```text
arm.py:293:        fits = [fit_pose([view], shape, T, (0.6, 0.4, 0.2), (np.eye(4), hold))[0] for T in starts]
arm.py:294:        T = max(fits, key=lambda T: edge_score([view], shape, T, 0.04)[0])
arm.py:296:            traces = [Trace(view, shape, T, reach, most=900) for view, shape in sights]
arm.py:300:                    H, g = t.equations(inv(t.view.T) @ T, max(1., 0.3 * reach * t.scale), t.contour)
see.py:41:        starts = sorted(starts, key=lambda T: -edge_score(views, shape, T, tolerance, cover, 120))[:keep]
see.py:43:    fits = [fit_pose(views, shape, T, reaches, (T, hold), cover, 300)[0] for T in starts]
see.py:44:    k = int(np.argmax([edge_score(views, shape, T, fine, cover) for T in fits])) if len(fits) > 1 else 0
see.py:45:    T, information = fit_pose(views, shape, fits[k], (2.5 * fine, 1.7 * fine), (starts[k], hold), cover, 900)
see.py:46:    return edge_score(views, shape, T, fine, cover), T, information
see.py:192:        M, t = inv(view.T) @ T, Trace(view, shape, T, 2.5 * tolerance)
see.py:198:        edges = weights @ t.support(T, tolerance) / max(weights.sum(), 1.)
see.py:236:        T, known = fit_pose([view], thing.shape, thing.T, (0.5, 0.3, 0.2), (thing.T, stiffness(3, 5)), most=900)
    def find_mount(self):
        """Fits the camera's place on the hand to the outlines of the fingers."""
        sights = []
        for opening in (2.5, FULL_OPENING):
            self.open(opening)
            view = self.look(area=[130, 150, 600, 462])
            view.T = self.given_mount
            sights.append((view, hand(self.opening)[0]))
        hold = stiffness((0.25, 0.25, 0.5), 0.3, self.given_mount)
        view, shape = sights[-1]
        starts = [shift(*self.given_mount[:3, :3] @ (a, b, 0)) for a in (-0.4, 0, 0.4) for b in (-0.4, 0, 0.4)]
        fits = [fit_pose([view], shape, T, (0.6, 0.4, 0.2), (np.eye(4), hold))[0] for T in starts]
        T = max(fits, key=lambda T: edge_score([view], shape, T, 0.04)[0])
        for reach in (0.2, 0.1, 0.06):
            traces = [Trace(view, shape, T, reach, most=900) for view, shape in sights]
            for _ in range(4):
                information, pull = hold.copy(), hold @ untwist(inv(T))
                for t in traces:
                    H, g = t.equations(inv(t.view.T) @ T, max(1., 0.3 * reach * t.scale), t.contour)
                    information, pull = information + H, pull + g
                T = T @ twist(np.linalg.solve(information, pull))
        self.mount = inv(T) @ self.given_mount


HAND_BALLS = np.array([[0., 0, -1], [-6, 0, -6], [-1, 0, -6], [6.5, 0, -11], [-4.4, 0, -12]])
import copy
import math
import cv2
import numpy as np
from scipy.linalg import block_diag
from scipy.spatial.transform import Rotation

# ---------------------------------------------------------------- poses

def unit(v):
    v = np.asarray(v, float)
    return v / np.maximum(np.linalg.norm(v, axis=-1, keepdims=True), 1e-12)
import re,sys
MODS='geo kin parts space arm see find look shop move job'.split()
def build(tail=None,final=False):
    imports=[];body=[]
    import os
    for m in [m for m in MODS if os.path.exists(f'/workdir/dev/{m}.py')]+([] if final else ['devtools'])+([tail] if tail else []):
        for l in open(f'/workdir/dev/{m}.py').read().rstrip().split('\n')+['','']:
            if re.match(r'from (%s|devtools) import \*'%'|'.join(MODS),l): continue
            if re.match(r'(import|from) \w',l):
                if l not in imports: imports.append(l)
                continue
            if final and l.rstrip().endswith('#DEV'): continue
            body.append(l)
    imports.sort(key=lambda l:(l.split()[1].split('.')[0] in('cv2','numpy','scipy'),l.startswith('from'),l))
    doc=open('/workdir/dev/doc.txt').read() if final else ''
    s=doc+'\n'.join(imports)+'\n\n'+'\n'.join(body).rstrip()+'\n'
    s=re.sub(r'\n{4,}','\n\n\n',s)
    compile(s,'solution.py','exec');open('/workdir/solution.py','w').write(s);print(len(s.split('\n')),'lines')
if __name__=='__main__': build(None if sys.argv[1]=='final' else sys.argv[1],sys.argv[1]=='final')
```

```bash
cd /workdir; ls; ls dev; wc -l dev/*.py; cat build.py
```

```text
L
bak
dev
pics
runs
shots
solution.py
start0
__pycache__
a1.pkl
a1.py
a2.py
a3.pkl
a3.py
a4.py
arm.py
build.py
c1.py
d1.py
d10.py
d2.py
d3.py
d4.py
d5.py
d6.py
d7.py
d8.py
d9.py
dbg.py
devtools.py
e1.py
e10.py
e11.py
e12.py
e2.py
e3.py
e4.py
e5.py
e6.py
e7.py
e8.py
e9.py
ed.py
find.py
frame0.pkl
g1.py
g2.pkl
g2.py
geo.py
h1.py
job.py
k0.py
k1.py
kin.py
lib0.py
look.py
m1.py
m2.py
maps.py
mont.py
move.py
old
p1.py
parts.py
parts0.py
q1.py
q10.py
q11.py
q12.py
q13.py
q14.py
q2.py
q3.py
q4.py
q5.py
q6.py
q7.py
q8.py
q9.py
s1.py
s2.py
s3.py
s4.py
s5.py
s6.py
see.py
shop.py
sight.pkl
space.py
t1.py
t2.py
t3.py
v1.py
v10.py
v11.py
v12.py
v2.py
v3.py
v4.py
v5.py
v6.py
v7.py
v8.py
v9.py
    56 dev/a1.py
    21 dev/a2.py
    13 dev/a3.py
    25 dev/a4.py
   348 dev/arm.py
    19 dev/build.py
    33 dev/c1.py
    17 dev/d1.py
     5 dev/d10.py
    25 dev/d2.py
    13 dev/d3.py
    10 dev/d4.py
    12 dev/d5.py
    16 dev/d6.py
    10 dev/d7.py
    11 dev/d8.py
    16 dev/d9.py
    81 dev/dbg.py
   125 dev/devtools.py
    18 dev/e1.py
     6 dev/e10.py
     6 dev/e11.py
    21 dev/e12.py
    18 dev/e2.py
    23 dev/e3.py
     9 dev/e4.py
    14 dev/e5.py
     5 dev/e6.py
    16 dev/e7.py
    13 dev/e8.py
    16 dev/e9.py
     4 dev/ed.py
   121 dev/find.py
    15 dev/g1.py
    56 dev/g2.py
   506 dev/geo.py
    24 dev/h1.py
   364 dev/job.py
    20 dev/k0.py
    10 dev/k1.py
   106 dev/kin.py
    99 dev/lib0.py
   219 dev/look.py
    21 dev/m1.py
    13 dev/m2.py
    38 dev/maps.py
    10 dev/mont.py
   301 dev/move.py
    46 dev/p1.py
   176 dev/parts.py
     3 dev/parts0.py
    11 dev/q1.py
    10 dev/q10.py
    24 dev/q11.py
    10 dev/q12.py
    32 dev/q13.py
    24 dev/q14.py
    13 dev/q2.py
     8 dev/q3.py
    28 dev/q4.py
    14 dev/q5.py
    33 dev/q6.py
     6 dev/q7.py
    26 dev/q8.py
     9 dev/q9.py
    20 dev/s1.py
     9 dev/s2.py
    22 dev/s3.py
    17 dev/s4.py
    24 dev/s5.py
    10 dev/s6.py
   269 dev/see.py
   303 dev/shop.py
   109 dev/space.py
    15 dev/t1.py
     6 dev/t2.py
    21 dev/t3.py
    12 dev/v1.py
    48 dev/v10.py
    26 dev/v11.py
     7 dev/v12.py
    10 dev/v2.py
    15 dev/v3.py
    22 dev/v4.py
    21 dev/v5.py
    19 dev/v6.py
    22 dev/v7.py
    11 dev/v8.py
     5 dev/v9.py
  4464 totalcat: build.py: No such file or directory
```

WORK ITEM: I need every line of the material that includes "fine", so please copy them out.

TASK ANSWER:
see.py:44:    k = int(np.argmax([edge_score(views, shape, T, fine, cover) for T in fits])) if len(fits) > 1 else 0
see.py:45:    T, information = fit_pose(views, shape, fits[k], (2.5 * fine, 1.7 * fine), (starts[k], hold), cover, 900)
see.py:46:    return edge_score(views, shape, T, fine, cover), T, information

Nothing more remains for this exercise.